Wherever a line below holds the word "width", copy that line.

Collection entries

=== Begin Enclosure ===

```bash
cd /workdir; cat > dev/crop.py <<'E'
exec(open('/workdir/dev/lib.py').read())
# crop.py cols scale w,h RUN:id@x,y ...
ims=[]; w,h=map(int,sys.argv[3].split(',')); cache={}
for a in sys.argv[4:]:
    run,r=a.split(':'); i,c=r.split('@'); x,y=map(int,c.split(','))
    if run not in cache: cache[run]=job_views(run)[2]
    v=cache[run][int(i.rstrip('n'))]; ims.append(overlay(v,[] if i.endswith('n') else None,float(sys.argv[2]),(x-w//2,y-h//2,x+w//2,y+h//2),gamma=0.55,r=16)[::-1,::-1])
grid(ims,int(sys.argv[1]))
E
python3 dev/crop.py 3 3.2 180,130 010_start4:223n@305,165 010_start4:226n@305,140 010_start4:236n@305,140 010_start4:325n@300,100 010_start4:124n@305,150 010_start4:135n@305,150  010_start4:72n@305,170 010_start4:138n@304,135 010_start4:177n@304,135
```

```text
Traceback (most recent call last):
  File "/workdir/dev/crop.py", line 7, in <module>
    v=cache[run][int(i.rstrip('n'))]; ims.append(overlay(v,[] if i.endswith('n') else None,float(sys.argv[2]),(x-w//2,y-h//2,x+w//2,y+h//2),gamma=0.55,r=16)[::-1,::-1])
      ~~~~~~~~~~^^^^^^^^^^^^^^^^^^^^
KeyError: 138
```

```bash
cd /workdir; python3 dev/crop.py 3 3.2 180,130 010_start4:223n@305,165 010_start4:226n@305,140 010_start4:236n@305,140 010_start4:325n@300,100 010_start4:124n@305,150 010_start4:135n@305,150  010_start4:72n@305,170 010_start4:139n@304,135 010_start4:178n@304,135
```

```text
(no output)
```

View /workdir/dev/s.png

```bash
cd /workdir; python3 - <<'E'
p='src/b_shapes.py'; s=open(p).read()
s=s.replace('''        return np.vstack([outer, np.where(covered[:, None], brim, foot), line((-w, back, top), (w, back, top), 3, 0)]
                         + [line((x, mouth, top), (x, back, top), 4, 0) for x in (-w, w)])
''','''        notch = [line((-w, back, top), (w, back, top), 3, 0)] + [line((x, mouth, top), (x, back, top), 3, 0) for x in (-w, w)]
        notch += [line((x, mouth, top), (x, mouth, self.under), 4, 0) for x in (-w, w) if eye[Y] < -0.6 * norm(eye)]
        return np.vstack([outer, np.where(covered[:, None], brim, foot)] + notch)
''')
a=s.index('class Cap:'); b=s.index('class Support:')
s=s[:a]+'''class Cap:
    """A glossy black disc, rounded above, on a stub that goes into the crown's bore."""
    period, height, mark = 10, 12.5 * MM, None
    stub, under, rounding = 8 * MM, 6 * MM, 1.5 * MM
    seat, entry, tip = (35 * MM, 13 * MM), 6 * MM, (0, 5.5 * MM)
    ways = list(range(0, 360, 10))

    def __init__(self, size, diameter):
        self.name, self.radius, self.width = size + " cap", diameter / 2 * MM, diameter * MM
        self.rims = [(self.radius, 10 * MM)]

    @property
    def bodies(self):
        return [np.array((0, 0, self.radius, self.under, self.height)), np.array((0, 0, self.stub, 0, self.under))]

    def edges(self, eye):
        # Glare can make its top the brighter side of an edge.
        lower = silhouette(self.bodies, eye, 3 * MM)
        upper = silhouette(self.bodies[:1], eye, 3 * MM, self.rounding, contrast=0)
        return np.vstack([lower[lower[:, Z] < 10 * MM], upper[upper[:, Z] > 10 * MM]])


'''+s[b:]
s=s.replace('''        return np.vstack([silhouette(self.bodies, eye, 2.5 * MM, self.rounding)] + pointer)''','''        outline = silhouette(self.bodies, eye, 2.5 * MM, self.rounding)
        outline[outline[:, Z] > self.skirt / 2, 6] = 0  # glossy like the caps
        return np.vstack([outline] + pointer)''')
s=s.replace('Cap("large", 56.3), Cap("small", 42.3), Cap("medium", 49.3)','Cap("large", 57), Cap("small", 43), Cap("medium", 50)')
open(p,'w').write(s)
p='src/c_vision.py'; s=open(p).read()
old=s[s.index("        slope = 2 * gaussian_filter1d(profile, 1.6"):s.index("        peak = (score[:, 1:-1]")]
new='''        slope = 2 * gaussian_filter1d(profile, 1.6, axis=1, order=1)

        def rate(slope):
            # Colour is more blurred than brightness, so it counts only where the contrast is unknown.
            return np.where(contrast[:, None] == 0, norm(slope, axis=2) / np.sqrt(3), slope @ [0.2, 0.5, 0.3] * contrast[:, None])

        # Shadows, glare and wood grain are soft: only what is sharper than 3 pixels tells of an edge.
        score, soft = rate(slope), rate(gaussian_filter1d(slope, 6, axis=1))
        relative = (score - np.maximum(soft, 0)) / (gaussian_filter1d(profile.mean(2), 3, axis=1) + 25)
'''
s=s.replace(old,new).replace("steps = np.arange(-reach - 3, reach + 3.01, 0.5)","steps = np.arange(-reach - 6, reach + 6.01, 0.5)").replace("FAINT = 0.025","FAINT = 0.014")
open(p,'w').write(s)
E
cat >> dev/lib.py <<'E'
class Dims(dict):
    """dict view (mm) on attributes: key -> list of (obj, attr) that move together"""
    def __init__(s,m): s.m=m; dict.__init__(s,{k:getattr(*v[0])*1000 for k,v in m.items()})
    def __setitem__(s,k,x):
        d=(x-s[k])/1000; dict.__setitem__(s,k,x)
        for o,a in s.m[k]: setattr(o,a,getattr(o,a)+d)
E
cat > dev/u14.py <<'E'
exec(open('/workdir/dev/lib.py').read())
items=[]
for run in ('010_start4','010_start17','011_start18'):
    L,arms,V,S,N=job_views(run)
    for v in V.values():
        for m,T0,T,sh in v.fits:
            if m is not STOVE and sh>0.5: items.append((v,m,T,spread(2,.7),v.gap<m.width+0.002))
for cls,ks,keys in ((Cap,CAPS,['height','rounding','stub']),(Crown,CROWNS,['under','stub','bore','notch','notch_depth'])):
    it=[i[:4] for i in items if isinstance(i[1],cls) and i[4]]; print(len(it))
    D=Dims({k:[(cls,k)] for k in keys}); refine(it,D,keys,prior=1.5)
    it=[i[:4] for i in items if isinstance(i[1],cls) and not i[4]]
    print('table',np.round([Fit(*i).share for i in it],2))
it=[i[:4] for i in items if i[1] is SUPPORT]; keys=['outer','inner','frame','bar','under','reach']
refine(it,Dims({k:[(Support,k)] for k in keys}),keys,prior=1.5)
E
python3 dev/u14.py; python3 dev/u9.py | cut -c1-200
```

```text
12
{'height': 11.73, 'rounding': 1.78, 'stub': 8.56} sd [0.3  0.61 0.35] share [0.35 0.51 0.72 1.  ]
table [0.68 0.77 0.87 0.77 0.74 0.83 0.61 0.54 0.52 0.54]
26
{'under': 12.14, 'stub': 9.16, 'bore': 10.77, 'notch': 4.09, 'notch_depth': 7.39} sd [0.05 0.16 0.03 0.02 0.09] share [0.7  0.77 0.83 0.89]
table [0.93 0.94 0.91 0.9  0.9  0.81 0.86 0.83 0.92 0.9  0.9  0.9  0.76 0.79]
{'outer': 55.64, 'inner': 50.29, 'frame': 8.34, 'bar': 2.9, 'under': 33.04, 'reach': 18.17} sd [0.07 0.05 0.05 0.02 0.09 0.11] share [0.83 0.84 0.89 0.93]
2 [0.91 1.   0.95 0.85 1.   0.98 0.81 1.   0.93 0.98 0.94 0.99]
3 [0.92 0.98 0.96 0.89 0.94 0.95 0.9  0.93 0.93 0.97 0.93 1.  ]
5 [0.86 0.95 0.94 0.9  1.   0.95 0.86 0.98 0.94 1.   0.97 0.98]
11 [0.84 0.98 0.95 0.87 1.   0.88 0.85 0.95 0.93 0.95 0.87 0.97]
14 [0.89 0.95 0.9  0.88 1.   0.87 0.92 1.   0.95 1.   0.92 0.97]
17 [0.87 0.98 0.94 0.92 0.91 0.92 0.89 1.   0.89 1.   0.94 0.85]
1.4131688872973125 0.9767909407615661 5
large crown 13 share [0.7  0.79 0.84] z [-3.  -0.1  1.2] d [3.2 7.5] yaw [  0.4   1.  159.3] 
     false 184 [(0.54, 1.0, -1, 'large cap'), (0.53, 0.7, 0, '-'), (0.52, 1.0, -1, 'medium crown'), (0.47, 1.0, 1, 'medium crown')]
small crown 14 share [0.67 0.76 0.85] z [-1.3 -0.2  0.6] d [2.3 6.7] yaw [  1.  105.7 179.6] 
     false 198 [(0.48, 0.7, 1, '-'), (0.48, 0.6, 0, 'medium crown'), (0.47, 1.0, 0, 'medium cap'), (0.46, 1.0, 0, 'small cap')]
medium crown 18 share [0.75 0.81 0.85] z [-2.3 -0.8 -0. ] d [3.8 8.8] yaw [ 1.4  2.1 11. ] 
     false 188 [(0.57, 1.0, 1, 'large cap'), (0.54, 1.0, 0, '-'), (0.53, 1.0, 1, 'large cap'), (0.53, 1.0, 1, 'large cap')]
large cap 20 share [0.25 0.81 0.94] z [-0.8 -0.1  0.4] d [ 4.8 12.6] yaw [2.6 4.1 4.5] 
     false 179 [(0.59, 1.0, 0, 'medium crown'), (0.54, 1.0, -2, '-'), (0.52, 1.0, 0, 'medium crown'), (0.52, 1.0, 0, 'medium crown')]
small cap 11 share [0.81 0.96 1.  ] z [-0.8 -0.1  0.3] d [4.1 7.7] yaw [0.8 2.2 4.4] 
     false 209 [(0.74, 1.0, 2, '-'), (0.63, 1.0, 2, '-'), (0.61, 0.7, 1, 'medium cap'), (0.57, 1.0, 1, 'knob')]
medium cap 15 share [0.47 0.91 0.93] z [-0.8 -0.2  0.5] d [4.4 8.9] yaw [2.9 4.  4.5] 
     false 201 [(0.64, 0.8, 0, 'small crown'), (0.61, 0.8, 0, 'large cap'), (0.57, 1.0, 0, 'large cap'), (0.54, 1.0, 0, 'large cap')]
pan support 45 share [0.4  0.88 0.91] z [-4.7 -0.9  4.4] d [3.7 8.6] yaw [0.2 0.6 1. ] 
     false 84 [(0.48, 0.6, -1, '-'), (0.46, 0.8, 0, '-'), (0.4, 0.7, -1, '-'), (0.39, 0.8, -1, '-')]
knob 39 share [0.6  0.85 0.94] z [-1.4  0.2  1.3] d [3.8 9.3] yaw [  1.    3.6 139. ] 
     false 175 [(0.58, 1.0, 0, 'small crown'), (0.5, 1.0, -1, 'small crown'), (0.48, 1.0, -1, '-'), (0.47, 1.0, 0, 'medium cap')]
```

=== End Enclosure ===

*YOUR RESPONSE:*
        self.name, self.radius, self.width = size + " cap", diameter / 2 * MM, diameter * MM
            if m is not STOVE and sh>0.5: items.append((v,m,T,spread(2,.7),v.gap<m.width+0.002))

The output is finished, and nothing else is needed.